I’ve been working to prepare my house to put on the market for months now. Long 12 and 13 hour days with lots of hard active work later, DF and I are seeing the light at the end of the tunnel. After a particularly long day’s work until 2am, we were awake at 5:30 to greet the photographer.
This schedule has slowed our sense of celebration, but we have a wonderful clear day in the 70F’s to enjoy. We had an intention for a sweat that was to occur the night before and a hike. We can’t do it all. Our long hike to the county line becomes a short walk to Havarock.

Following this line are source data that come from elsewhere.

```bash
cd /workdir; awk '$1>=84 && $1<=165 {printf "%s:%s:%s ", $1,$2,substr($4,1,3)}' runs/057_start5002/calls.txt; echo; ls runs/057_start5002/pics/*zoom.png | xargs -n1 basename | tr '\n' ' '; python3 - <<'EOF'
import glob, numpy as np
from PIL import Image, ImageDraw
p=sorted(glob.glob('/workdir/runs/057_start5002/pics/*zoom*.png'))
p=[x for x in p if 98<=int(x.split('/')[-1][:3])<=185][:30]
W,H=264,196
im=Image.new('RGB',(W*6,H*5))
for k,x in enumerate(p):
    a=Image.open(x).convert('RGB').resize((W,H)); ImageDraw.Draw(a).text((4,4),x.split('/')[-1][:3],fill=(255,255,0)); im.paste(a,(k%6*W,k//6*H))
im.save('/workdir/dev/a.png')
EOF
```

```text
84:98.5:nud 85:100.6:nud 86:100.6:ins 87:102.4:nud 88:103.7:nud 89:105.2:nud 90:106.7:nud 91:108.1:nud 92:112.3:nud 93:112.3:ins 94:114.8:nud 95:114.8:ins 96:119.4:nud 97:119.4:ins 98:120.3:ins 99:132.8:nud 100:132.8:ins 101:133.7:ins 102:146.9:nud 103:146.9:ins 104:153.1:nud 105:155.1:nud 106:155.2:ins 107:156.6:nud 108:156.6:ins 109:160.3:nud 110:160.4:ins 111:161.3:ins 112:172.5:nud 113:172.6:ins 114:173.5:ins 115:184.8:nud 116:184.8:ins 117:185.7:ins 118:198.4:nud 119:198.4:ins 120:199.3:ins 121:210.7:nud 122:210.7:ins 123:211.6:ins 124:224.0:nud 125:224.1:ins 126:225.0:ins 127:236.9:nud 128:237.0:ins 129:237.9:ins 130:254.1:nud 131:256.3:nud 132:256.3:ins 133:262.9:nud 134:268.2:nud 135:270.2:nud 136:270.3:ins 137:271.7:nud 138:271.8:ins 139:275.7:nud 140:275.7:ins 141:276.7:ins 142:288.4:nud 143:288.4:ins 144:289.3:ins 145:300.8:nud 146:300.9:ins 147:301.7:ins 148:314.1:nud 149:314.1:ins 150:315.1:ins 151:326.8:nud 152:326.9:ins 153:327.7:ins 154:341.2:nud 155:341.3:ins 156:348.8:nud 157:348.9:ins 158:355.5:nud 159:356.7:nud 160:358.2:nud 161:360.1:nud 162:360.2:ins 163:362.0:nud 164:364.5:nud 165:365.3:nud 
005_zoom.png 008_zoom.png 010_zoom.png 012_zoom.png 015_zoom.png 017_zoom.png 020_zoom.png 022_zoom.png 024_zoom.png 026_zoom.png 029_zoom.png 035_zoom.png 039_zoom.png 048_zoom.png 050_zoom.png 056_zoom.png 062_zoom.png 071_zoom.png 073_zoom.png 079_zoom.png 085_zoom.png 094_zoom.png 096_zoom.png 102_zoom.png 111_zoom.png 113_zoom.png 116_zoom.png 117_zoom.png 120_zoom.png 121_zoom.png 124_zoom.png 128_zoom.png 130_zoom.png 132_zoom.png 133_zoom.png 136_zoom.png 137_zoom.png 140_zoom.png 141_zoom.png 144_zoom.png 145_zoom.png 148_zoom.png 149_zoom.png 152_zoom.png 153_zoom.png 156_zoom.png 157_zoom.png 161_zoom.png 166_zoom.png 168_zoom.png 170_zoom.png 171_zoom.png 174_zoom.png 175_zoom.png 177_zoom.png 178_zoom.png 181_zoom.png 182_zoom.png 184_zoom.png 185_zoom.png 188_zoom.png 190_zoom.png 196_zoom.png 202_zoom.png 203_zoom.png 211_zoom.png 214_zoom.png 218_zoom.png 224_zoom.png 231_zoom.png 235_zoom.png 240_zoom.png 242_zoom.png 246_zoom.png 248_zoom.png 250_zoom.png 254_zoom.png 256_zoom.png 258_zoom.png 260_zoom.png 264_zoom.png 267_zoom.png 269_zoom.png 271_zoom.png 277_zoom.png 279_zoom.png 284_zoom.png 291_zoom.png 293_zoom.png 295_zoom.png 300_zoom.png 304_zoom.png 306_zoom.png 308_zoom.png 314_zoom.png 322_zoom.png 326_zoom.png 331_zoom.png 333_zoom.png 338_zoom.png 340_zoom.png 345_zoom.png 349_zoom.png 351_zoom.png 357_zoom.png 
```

We take a camera, a bottle of water, shoes and a couple towels rolled up to rest our heads. We are going to share that big flat boulder and this blessing of winter sun. The sweat will come later. At 11am we’re going to work on our winter tan.
It is quiet out here. The stealth trail is overgrown with brittle bush. Each trip recently, I have been finding myself a little lost and misplacing the trail.
Brittle bush is the plant that flowers in the spring in grand yellow bouquets. The weird changes in weather have many plants confused. This year, the brittle bush has had its mass of yellow blooms and mallow has lavender flowers in the dead of winter. We just had the Winter Solstice!
At the same time many plants are responding in a more traditional way. There are yellow tips on the ends of the branches of mesquite trees, as they shed leaves. Everywhere, there is vegetative confusion.
We wander on the trail. It soon becomes evident that the wildlife has been using the remnants. There are tracks kicked up all along the trail. We see deer tracks. The real-estate photographer had been startled by a buck this morning, as he climbed through the desert looking for good angles.
As we ascend up the ridge near our destination. There is a loud noise of a heavy animal on the rocks. A deer bounces away in the brush. She turns her head to look back at us, then springs forward and leaves.
We wander, ultimately stopping at our granite perch that I call Havarock.
There is another obstacle left for us. It is a line of debris on the rock, a borderline, a boundary and a message to stay away. This message has been left there on the rock often. Some critter wants to be left alone.
DF grabs a stick and clears the message away, once again.
We sit to take off our shoes. It feels good. Fully naked is a commitment to relaxing and taking care of ourselves.
I lean back and close my eyes, while DF sits and meditates in her moment here in the sun. We are at peace. After our hard work, there is nothing on the list to do.
The peace and quiet is abruptly interrupted. A helicopter comes overhead. We listen to the belligerent whooping bass of the props in the air. The relaxation is too good to give up, today. We can’t be bothered.
We rest. I fall asleep lying there on my back, mouth open. We have no idea what time it is. We have spent an hour out here, we think. Somehow, there is a natural sense of when we’re supposed to leave.
We take our time heading back to the sweat, just enjoying being naked in the desert sun.
It is good to finally come back to a completed home instead a “to do” list.